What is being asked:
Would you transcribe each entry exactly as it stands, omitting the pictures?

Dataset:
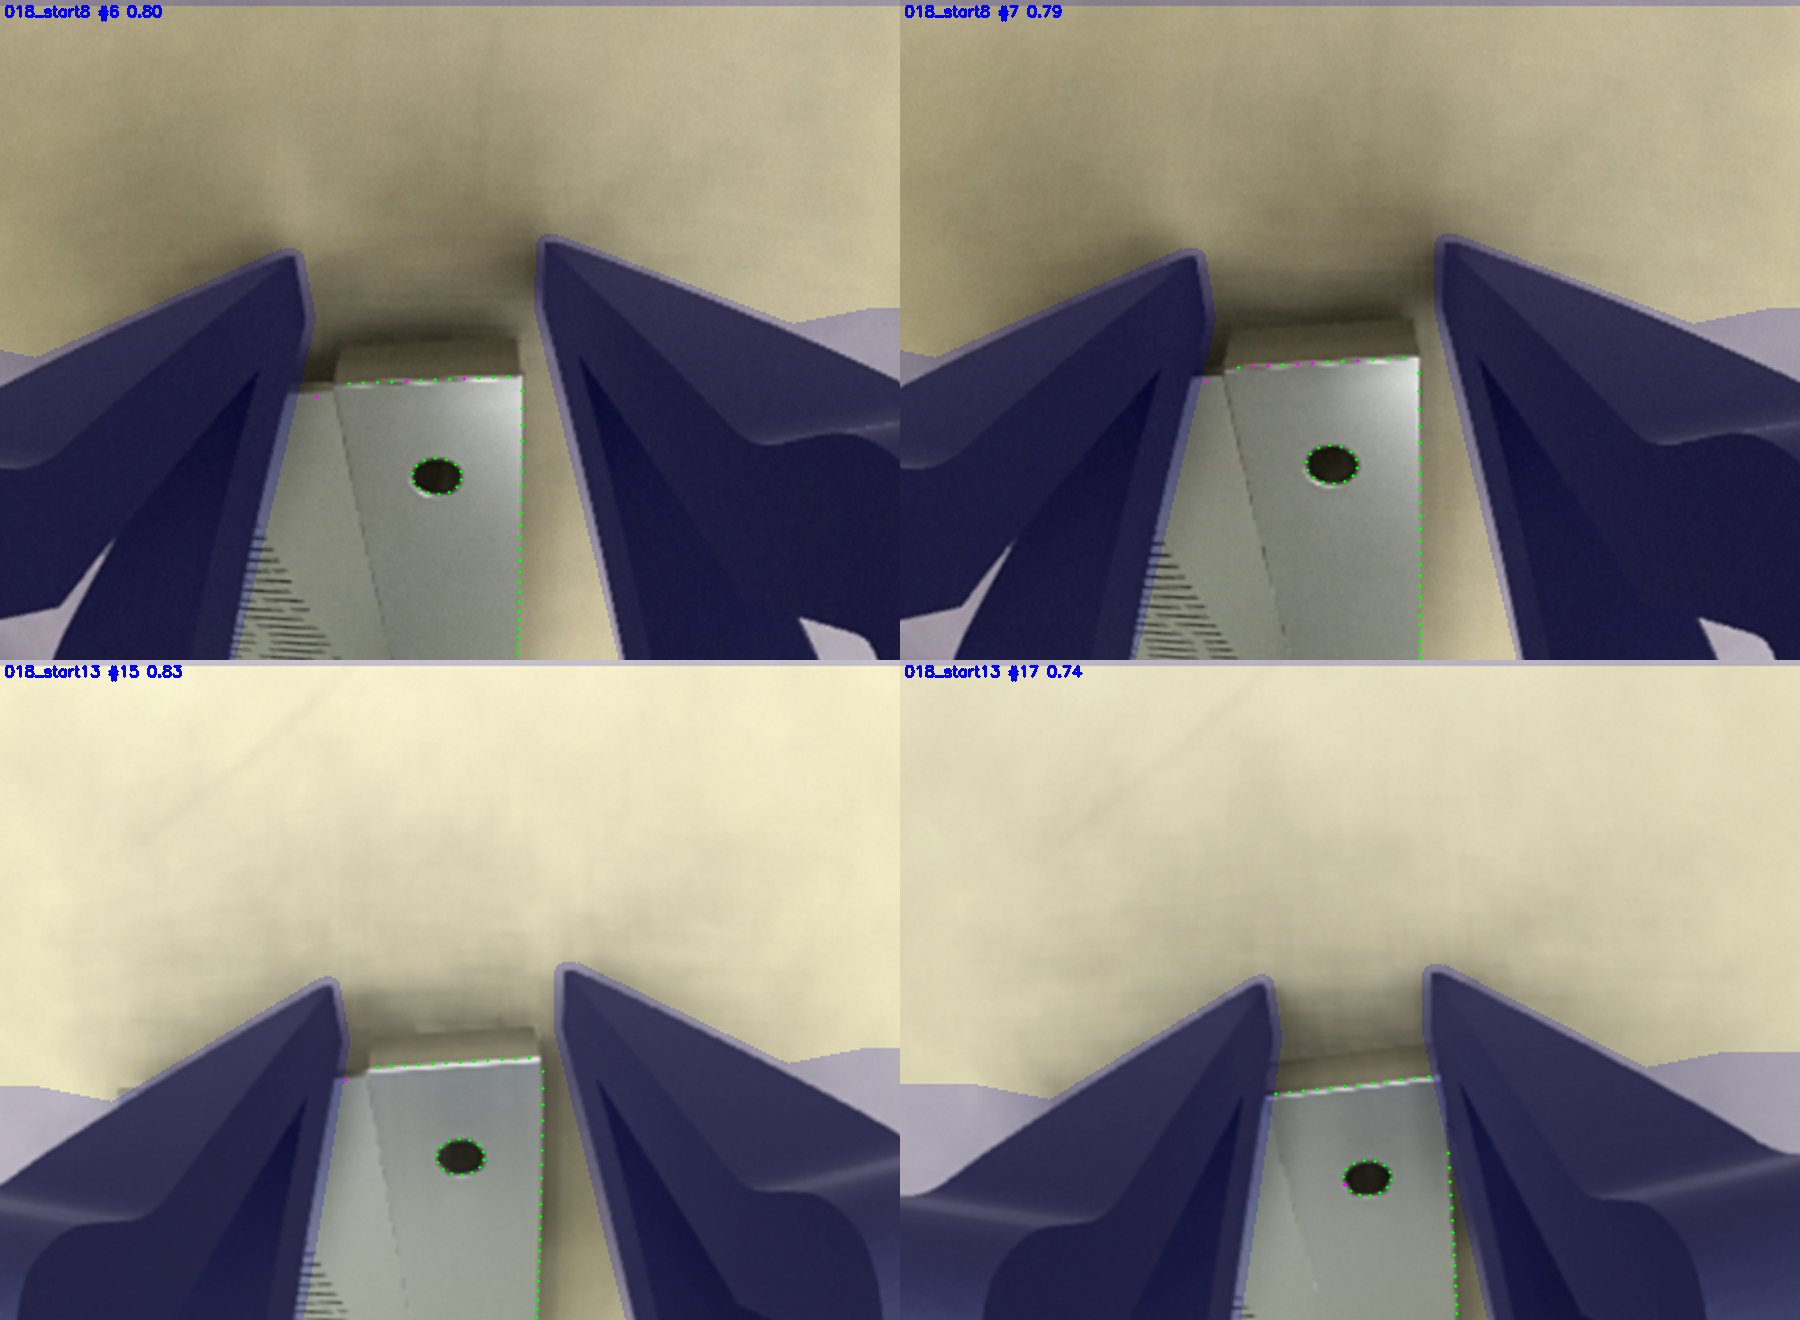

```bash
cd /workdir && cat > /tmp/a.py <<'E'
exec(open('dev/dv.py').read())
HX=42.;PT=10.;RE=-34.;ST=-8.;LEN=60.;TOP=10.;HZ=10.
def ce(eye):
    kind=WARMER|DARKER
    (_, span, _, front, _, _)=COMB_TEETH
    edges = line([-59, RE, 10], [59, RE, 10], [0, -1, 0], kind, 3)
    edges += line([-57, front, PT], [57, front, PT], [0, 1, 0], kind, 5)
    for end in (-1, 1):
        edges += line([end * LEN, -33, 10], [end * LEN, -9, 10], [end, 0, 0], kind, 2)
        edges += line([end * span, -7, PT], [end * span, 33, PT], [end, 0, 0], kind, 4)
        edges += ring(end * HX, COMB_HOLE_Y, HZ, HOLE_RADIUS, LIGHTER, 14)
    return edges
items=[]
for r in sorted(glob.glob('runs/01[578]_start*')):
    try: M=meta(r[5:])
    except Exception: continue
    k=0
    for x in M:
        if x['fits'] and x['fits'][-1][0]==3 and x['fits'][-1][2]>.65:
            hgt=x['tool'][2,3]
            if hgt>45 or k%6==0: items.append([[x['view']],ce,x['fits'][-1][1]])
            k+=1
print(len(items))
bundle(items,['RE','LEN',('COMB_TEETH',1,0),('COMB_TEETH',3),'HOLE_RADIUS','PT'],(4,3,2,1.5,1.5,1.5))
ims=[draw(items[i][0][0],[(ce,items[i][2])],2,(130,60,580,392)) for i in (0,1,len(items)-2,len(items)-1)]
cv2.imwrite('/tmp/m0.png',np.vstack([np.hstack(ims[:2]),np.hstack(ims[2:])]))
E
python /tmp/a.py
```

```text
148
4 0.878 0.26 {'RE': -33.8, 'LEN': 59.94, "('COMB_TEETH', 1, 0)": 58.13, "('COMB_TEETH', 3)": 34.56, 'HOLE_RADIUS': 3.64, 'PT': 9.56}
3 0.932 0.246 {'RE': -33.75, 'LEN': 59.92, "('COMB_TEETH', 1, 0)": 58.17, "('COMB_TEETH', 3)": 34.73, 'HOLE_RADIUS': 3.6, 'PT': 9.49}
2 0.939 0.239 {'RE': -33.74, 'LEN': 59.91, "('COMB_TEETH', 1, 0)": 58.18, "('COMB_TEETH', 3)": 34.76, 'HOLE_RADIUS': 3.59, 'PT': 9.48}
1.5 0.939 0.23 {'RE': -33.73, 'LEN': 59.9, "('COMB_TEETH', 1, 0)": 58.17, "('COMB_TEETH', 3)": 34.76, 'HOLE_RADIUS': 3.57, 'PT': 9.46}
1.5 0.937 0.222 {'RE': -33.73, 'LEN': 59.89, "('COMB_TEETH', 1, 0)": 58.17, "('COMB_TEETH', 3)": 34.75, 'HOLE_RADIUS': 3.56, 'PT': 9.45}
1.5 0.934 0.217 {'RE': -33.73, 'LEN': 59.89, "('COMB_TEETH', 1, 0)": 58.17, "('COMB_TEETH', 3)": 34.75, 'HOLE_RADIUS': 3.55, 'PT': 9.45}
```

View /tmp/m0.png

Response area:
```bash
cd /workdir && cat > /tmp/a.py <<'E'
exec(open('dev/dv.py').read())
HX=42.;PT=10.;RE=-34.;ST=-8.;LEN=60.;TOP=10.;HZ=10.
def ce(eye):
    kind=WARMER|DARKER
    (_, span, _, front, _, _)=COMB_TEETH
    edges = line([-59, RE, 10], [59, RE, 10], [0, -1, 0], kind, 3)
    edges += line([-57, front, PT], [57, front, PT], [0, 1, 0], kind, 5)
    for end in (-1, 1):
        edges += line([end * LEN, -33, 10], [end * LEN, -9, 10], [end, 0, 0], kind, 2)
        edges += line([end * span, -7, PT], [end * span, 33, PT], [end, 0, 0], kind, 4)
        edges += ring(end * HX, COMB_HOLE_Y, HZ, HOLE_RADIUS, LIGHTER, 14)
    return edges
items=[]
for r in sorted(glob.glob('runs/01[578]_start*')):
    try: M=meta(r[5:])
    except Exception: continue
    k=0
    for x in M:
        if x['fits'] and x['fits'][-1][0]==3 and x['fits'][-1][2]>.65:
            hgt=x['tool'][2,3]
            if hgt>45 or k%6==0: items.append([[x['view']],ce,x['fits'][-1][1]])
            k+=1
print(len(items))
bundle(items,['RE','LEN',('COMB_TEETH',1,0),('COMB_TEETH',3),'HOLE_RADIUS','PT'],(4,3,2,1.5,1.5,1.5))
ims=[draw(items[i][0][0],[(ce,items[i][2])],2,(130,60,580,392)) for i in (0,1,len(items)-2,len(items)-1)]
cv2.imwrite('/tmp/m0.png',np.vstack([np.hstack(ims[:2]),np.hstack(ims[2:])]))
E
python /tmp/a.py
```

```text
148
4 0.878 0.26 {'RE': -33.8, 'LEN': 59.94, "('COMB_TEETH', 1, 0)": 58.13, "('COMB_TEETH', 3)": 34.56, 'HOLE_RADIUS': 3.64, 'PT': 9.56}
3 0.932 0.246 {'RE': -33.75, 'LEN': 59.92, "('COMB_TEETH', 1, 0)": 58.17, "('COMB_TEETH', 3)": 34.73, 'HOLE_RADIUS': 3.6, 'PT': 9.49}
2 0.939 0.239 {'RE': -33.74, 'LEN': 59.91, "('COMB_TEETH', 1, 0)": 58.18, "('COMB_TEETH', 3)": 34.76, 'HOLE_RADIUS': 3.59, 'PT': 9.48}
1.5 0.939 0.23 {'RE': -33.73, 'LEN': 59.9, "('COMB_TEETH', 1, 0)": 58.17, "('COMB_TEETH', 3)": 34.76, 'HOLE_RADIUS': 3.57, 'PT': 9.46}
1.5 0.937 0.222 {'RE': -33.73, 'LEN': 59.89, "('COMB_TEETH', 1, 0)": 58.17, "('COMB_TEETH', 3)": 34.75, 'HOLE_RADIUS': 3.56, 'PT': 9.45}
1.5 0.934 0.217 {'RE': -33.73, 'LEN': 59.89, "('COMB_TEETH', 1, 0)": 58.17, "('COMB_TEETH', 3)": 34.75, 'HOLE_RADIUS': 3.55, 'PT': 9.45}
```

View /tmp/m0.png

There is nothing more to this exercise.